ŞİMDİ NEDEN YUMUŞAMA İSTİYOR?

Son manevrasını “Oy kaybettiği için normalleşme istiyor” diye açıklayanlar var. Bunca yıl sonra bunu iddia edebilmek için Erdoğan’ı hiç tanımamış olmak gerekir. 22 yıldır “Şahsım Devleti”ni kurmak için çalışan bir siyasetçiden söz ediyoruz. Demokrasi tramvayına daha önce hiç binmeyen Erdoğan, yine binmedi. Ama belli ki birileri bindiğine kanmak istiyor.
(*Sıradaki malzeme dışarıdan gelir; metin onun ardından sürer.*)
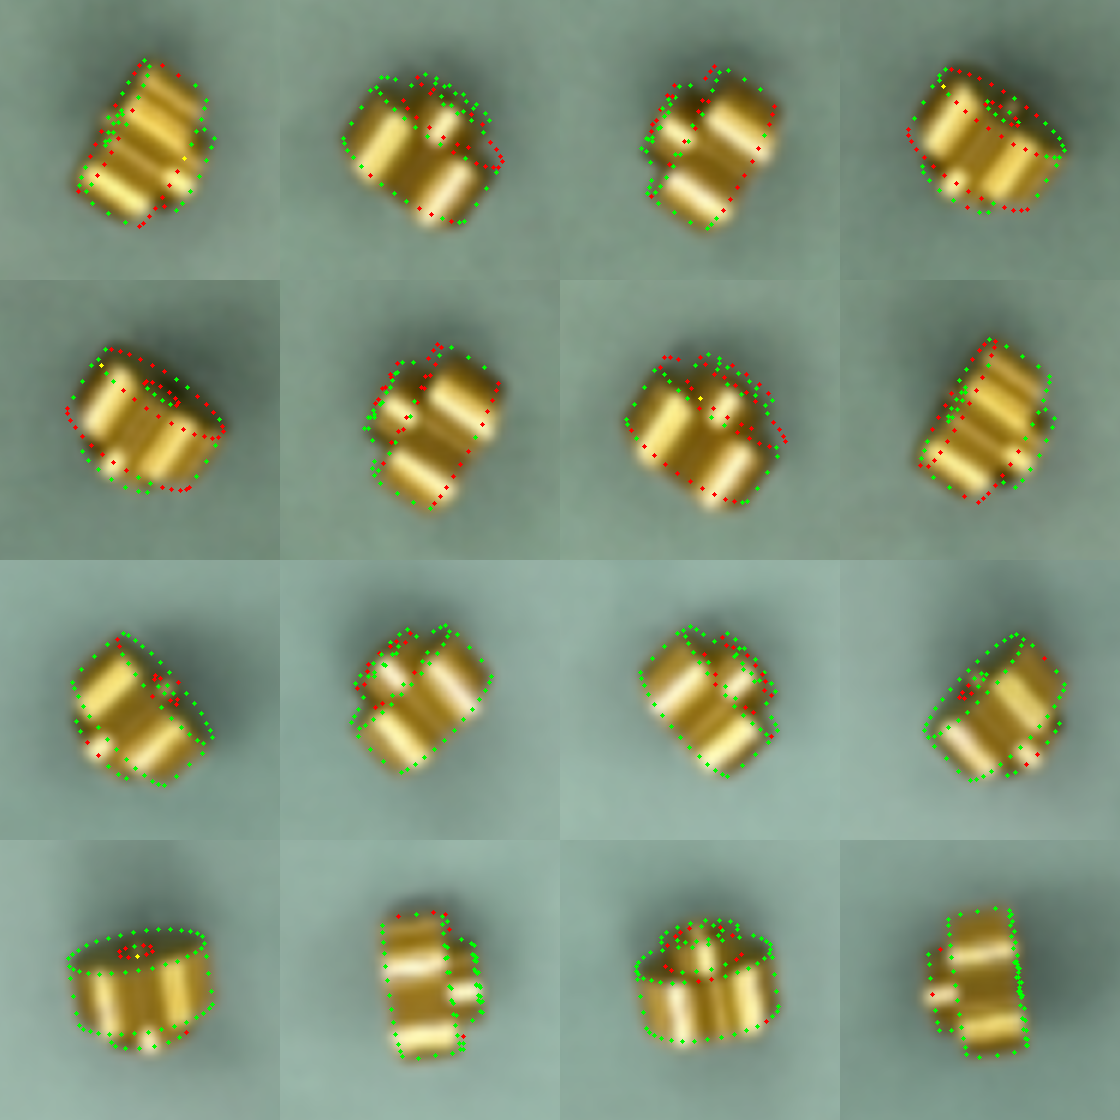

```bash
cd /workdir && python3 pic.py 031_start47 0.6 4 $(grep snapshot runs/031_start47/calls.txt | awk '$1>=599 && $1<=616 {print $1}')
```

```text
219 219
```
Erdoğan, ilerlediği siyasal İslamcı yolun önünde tek engel olarak kalan anayasayı değiştirmek, hatta yeniden yapmak, laikliği ortadan kaldırmak ve dört yılın sonunda bir kez daha cumhurbaşkanı olmak istiyor.

Bunu yaparken de toplumsal direnişi dizginlemek için kurduğu yeni oyunda muhalefete rol verme stratejisini uyguluyor. CHP ise bu rolü, “Müzakere de ederiz, mücadele de” diyerek benimsemiş görünüyor.

Merak ediyorum.

Tarikatlar ile cemaatlerin devlet içinde giderek güçlenen konumunu...

Diyanet’in ÇEDES aracılığıyla eğitimde yarattığı ağır dinselleştirmeyi...

Bilim insanlarının zararlı olduğu uyarılarına karşın 4-6 yaş arasındaki çocuklara verilen Kuran kursunu da müzakere ettiler mi?

Şimdi haklı olarak diyeceksiniz ki sen de amma yaptın, o zaman karşısındaki de “Ayet okuyarak oy isteyen, belediye başkanları Kuran’a el basarak göreve başlayan, seçimde zikirmatik dağıtan parti olarak mı soruyorsunuz bunları” demez mi?

Laiklik feda edilince siyasal İslamla helalleşme de oluyor, yumuşama da!